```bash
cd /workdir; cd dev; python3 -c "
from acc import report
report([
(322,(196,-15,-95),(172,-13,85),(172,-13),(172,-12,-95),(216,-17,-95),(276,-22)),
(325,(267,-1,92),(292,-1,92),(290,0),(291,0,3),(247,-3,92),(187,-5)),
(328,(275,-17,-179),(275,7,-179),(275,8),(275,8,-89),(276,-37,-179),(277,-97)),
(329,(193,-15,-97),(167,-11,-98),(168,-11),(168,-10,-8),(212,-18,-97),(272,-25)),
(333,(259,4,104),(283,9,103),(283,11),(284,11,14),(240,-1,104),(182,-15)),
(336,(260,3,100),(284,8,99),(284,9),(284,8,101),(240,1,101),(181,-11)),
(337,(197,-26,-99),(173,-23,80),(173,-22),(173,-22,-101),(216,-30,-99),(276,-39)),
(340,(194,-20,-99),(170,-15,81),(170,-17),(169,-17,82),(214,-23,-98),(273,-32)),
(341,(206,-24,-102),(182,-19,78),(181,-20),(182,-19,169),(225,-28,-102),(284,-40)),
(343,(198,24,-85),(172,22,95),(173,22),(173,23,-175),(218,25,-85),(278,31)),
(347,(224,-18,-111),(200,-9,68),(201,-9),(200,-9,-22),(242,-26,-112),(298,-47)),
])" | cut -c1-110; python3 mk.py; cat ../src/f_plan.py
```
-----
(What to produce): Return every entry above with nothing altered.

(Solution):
```bash
cd /workdir; cd dev; python3 -c "
from acc import report
report([
(322,(196,-15,-95),(172,-13,85),(172,-13),(172,-12,-95),(216,-17,-95),(276,-22)),
(325,(267,-1,92),(292,-1,92),(290,0),(291,0,3),(247,-3,92),(187,-5)),
(328,(275,-17,-179),(275,7,-179),(275,8),(275,8,-89),(276,-37,-179),(277,-97)),
(329,(193,-15,-97),(167,-11,-98),(168,-11),(168,-10,-8),(212,-18,-97),(272,-25)),
(333,(259,4,104),(283,9,103),(283,11),(284,11,14),(240,-1,104),(182,-15)),
(336,(260,3,100),(284,8,99),(284,9),(284,8,101),(240,1,101),(181,-11)),
(337,(197,-26,-99),(173,-23,80),(173,-22),(173,-22,-101),(216,-30,-99),(276,-39)),
(340,(194,-20,-99),(170,-15,81),(170,-17),(169,-17,82),(214,-23,-98),(273,-32)),
(341,(206,-24,-102),(182,-19,78),(181,-20),(182,-19,169),(225,-28,-102),(284,-40)),
(343,(198,24,-85),(172,22,95),(173,22),(173,23,-175),(218,25,-85),(278,31)),
(347,(224,-18,-111),(200,-9,68),(201,-9),(200,-9,-22),(242,-26,-112),(298,-47)),
])" | cut -c1-110; python3 mk.py; cat ../src/f_plan.py
```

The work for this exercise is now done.